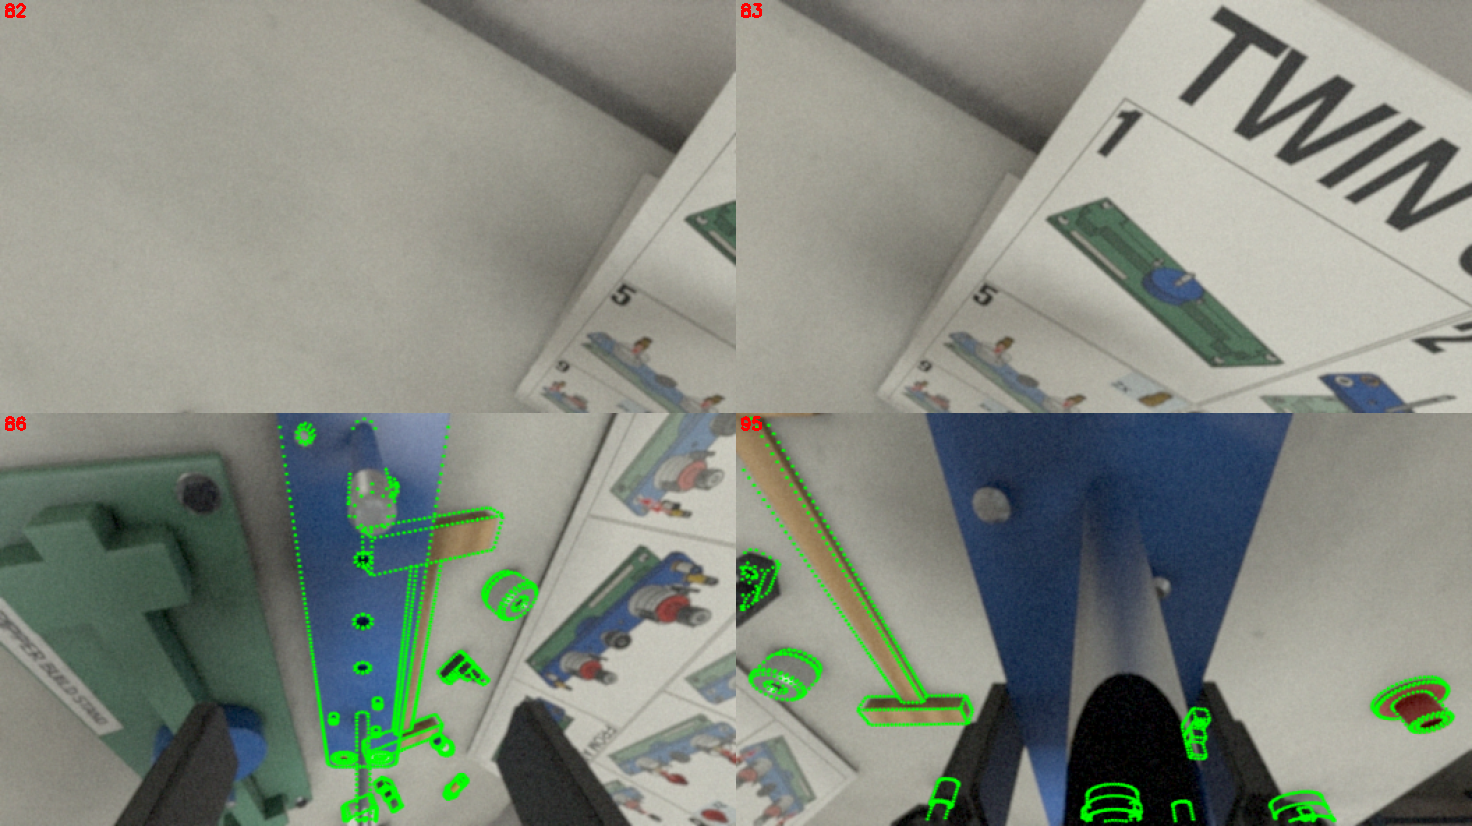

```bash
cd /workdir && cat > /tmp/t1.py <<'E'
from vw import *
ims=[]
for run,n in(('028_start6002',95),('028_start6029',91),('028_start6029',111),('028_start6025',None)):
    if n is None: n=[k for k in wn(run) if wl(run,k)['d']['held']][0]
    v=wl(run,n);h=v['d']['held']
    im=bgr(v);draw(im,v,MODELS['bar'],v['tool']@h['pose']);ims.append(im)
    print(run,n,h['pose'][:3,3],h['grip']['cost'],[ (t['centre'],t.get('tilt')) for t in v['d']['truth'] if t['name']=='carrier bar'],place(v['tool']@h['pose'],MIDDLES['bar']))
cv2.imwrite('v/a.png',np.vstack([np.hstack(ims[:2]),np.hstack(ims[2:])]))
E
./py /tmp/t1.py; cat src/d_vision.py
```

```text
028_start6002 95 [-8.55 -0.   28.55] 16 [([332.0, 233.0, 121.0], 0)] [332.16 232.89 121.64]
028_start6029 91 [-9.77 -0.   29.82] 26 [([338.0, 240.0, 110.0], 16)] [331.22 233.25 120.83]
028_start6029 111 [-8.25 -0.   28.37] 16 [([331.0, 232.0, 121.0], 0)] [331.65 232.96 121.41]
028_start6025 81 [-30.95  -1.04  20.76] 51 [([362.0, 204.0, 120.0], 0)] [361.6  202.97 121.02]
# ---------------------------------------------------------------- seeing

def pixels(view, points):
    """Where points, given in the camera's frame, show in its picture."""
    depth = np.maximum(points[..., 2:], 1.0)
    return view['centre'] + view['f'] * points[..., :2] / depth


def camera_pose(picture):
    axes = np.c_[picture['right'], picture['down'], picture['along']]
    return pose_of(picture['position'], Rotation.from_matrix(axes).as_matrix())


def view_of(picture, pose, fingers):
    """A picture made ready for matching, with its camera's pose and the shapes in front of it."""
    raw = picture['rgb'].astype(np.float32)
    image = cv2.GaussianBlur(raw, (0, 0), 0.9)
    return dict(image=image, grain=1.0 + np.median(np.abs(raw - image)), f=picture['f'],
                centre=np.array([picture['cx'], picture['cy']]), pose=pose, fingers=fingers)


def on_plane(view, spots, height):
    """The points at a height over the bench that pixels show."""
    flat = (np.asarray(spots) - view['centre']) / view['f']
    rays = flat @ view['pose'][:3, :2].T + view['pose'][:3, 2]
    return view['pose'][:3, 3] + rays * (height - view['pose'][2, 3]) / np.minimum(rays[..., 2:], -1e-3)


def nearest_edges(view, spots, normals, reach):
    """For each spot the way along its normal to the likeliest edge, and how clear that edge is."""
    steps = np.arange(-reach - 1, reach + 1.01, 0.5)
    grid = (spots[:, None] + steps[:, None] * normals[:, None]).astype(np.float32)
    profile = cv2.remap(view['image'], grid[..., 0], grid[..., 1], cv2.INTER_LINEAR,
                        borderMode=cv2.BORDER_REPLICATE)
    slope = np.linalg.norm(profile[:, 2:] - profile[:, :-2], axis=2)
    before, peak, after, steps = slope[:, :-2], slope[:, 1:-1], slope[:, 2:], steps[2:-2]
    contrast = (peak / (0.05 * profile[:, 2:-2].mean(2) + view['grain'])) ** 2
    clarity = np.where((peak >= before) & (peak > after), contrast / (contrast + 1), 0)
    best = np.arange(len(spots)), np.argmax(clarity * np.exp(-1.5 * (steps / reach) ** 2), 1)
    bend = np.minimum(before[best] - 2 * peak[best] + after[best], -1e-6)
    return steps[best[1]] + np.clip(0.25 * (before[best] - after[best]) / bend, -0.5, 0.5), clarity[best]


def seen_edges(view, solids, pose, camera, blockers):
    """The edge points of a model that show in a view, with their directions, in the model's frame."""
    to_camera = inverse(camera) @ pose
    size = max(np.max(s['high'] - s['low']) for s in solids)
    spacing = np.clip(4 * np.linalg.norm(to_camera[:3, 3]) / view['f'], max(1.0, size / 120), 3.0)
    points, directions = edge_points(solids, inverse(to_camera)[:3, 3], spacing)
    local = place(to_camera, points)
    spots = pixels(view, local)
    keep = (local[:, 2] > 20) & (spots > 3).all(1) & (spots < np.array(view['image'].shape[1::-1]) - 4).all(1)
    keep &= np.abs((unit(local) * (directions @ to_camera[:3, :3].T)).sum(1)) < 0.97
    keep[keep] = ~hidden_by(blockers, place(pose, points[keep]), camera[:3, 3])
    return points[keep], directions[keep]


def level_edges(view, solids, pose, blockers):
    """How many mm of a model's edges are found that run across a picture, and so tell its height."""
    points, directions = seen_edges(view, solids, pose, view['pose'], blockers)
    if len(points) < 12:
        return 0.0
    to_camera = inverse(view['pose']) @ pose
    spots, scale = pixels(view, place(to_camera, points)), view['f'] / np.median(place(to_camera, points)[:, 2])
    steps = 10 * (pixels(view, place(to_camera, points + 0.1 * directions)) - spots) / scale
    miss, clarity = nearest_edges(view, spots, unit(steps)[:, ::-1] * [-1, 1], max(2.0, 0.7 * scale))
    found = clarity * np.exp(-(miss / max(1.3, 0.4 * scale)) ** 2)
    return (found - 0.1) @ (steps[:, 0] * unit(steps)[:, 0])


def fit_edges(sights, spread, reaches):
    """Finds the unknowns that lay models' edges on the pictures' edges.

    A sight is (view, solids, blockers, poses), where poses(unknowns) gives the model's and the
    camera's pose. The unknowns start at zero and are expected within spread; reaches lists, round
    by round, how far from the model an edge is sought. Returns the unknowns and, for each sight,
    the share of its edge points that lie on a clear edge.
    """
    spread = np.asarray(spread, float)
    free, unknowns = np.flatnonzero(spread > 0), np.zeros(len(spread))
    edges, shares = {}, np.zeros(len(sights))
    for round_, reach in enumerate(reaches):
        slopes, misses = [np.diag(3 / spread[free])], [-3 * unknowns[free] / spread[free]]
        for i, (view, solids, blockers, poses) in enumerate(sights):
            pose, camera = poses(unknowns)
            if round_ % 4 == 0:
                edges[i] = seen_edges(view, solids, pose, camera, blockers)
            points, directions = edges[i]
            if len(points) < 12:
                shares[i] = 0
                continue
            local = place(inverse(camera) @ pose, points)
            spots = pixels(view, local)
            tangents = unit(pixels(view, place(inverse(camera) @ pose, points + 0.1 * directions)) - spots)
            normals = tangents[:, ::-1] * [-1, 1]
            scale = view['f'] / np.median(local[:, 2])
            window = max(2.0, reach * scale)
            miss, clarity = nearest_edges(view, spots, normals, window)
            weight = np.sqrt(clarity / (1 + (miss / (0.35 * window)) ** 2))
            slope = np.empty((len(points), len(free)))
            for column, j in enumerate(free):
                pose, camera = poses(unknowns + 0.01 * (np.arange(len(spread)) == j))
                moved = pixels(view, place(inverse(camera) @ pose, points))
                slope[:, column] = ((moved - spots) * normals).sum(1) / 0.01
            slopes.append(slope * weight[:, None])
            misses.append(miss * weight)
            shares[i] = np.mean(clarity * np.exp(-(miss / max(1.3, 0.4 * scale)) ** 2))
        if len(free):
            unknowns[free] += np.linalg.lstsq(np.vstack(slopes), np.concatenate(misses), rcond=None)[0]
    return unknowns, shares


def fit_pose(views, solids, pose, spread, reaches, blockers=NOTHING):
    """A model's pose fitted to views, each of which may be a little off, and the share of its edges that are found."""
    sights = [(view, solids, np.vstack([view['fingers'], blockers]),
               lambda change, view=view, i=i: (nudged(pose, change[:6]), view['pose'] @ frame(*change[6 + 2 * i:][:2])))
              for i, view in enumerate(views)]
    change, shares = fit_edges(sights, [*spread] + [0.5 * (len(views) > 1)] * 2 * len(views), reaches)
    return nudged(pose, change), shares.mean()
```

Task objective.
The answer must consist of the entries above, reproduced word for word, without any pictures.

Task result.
```bash
cd /workdir && cat > /tmp/t1.py <<'E'
from vw import *
ims=[]
for run,n in(('028_start6002',95),('028_start6029',91),('028_start6029',111),('028_start6025',None)):
    if n is None: n=[k for k in wn(run) if wl(run,k)['d']['held']][0]
    v=wl(run,n);h=v['d']['held']
    im=bgr(v);draw(im,v,MODELS['bar'],v['tool']@h['pose']);ims.append(im)
    print(run,n,h['pose'][:3,3],h['grip']['cost'],[ (t['centre'],t.get('tilt')) for t in v['d']['truth'] if t['name']=='carrier bar'],place(v['tool']@h['pose'],MIDDLES['bar']))
cv2.imwrite('v/a.png',np.vstack([np.hstack(ims[:2]),np.hstack(ims[2:])]))
E
./py /tmp/t1.py; cat src/d_vision.py
```

```text
028_start6002 95 [-8.55 -0.   28.55] 16 [([332.0, 233.0, 121.0], 0)] [332.16 232.89 121.64]
028_start6029 91 [-9.77 -0.   29.82] 26 [([338.0, 240.0, 110.0], 16)] [331.22 233.25 120.83]
028_start6029 111 [-8.25 -0.   28.37] 16 [([331.0, 232.0, 121.0], 0)] [331.65 232.96 121.41]
028_start6025 81 [-30.95  -1.04  20.76] 51 [([362.0, 204.0, 120.0], 0)] [361.6  202.97 121.02]
# ---------------------------------------------------------------- seeing

def pixels(view, points):
    """Where points, given in the camera's frame, show in its picture."""
    depth = np.maximum(points[..., 2:], 1.0)
    return view['centre'] + view['f'] * points[..., :2] / depth


def camera_pose(picture):
    axes = np.c_[picture['right'], picture['down'], picture['along']]
    return pose_of(picture['position'], Rotation.from_matrix(axes).as_matrix())


def view_of(picture, pose, fingers):
    """A picture made ready for matching, with its camera's pose and the shapes in front of it."""
    raw = picture['rgb'].astype(np.float32)
    image = cv2.GaussianBlur(raw, (0, 0), 0.9)
    return dict(image=image, grain=1.0 + np.median(np.abs(raw - image)), f=picture['f'],
                centre=np.array([picture['cx'], picture['cy']]), pose=pose, fingers=fingers)


def on_plane(view, spots, height):
    """The points at a height over the bench that pixels show."""
    flat = (np.asarray(spots) - view['centre']) / view['f']
    rays = flat @ view['pose'][:3, :2].T + view['pose'][:3, 2]
    return view['pose'][:3, 3] + rays * (height - view['pose'][2, 3]) / np.minimum(rays[..., 2:], -1e-3)


def nearest_edges(view, spots, normals, reach):
    """For each spot the way along its normal to the likeliest edge, and how clear that edge is."""
    steps = np.arange(-reach - 1, reach + 1.01, 0.5)
    grid = (spots[:, None] + steps[:, None] * normals[:, None]).astype(np.float32)
    profile = cv2.remap(view['image'], grid[..., 0], grid[..., 1], cv2.INTER_LINEAR,
                        borderMode=cv2.BORDER_REPLICATE)
    slope = np.linalg.norm(profile[:, 2:] - profile[:, :-2], axis=2)
    before, peak, after, steps = slope[:, :-2], slope[:, 1:-1], slope[:, 2:], steps[2:-2]
    contrast = (peak / (0.05 * profile[:, 2:-2].mean(2) + view['grain'])) ** 2
    clarity = np.where((peak >= before) & (peak > after), contrast / (contrast + 1), 0)
    best = np.arange(len(spots)), np.argmax(clarity * np.exp(-1.5 * (steps / reach) ** 2), 1)
    bend = np.minimum(before[best] - 2 * peak[best] + after[best], -1e-6)
    return steps[best[1]] + np.clip(0.25 * (before[best] - after[best]) / bend, -0.5, 0.5), clarity[best]


def seen_edges(view, solids, pose, camera, blockers):
    """The edge points of a model that show in a view, with their directions, in the model's frame."""
    to_camera = inverse(camera) @ pose
    size = max(np.max(s['high'] - s['low']) for s in solids)
    spacing = np.clip(4 * np.linalg.norm(to_camera[:3, 3]) / view['f'], max(1.0, size / 120), 3.0)
    points, directions = edge_points(solids, inverse(to_camera)[:3, 3], spacing)
    local = place(to_camera, points)
    spots = pixels(view, local)
    keep = (local[:, 2] > 20) & (spots > 3).all(1) & (spots < np.array(view['image'].shape[1::-1]) - 4).all(1)
    keep &= np.abs((unit(local) * (directions @ to_camera[:3, :3].T)).sum(1)) < 0.97
    keep[keep] = ~hidden_by(blockers, place(pose, points[keep]), camera[:3, 3])
    return points[keep], directions[keep]


def level_edges(view, solids, pose, blockers):
    """How many mm of a model's edges are found that run across a picture, and so tell its height."""
    points, directions = seen_edges(view, solids, pose, view['pose'], blockers)
    if len(points) < 12:
        return 0.0
    to_camera = inverse(view['pose']) @ pose
    spots, scale = pixels(view, place(to_camera, points)), view['f'] / np.median(place(to_camera, points)[:, 2])
    steps = 10 * (pixels(view, place(to_camera, points + 0.1 * directions)) - spots) / scale
    miss, clarity = nearest_edges(view, spots, unit(steps)[:, ::-1] * [-1, 1], max(2.0, 0.7 * scale))
    found = clarity * np.exp(-(miss / max(1.3, 0.4 * scale)) ** 2)
    return (found - 0.1) @ (steps[:, 0] * unit(steps)[:, 0])


def fit_edges(sights, spread, reaches):
    """Finds the unknowns that lay models' edges on the pictures' edges.

    A sight is (view, solids, blockers, poses), where poses(unknowns) gives the model's and the
    camera's pose. The unknowns start at zero and are expected within spread; reaches lists, round
    by round, how far from the model an edge is sought. Returns the unknowns and, for each sight,
    the share of its edge points that lie on a clear edge.
    """
    spread = np.asarray(spread, float)
    free, unknowns = np.flatnonzero(spread > 0), np.zeros(len(spread))
    edges, shares = {}, np.zeros(len(sights))
    for round_, reach in enumerate(reaches):
        slopes, misses = [np.diag(3 / spread[free])], [-3 * unknowns[free] / spread[free]]
        for i, (view, solids, blockers, poses) in enumerate(sights):
            pose, camera = poses(unknowns)
            if round_ % 4 == 0:
                edges[i] = seen_edges(view, solids, pose, camera, blockers)
            points, directions = edges[i]
            if len(points) < 12:
                shares[i] = 0
                continue
            local = place(inverse(camera) @ pose, points)
            spots = pixels(view, local)
            tangents = unit(pixels(view, place(inverse(camera) @ pose, points + 0.1 * directions)) - spots)
            normals = tangents[:, ::-1] * [-1, 1]
            scale = view['f'] / np.median(local[:, 2])
            window = max(2.0, reach * scale)
            miss, clarity = nearest_edges(view, spots, normals, window)
            weight = np.sqrt(clarity / (1 + (miss / (0.35 * window)) ** 2))
            slope = np.empty((len(points), len(free)))
            for column, j in enumerate(free):
                pose, camera = poses(unknowns + 0.01 * (np.arange(len(spread)) == j))
                moved = pixels(view, place(inverse(camera) @ pose, points))
                slope[:, column] = ((moved - spots) * normals).sum(1) / 0.01
            slopes.append(slope * weight[:, None])
            misses.append(miss * weight)
            shares[i] = np.mean(clarity * np.exp(-(miss / max(1.3, 0.4 * scale)) ** 2))
        if len(free):
            unknowns[free] += np.linalg.lstsq(np.vstack(slopes), np.concatenate(misses), rcond=None)[0]
    return unknowns, shares


def fit_pose(views, solids, pose, spread, reaches, blockers=NOTHING):
    """A model's pose fitted to views, each of which may be a little off, and the share of its edges that are found."""
    sights = [(view, solids, np.vstack([view['fingers'], blockers]),
               lambda change, view=view, i=i: (nudged(pose, change[:6]), view['pose'] @ frame(*change[6 + 2 * i:][:2])))
              for i, view in enumerate(views)]
    change, shares = fit_edges(sights, [*spread] + [0.5 * (len(views) > 1)] * 2 * len(views), reaches)
    return nudged(pose, change), shares.mean()
```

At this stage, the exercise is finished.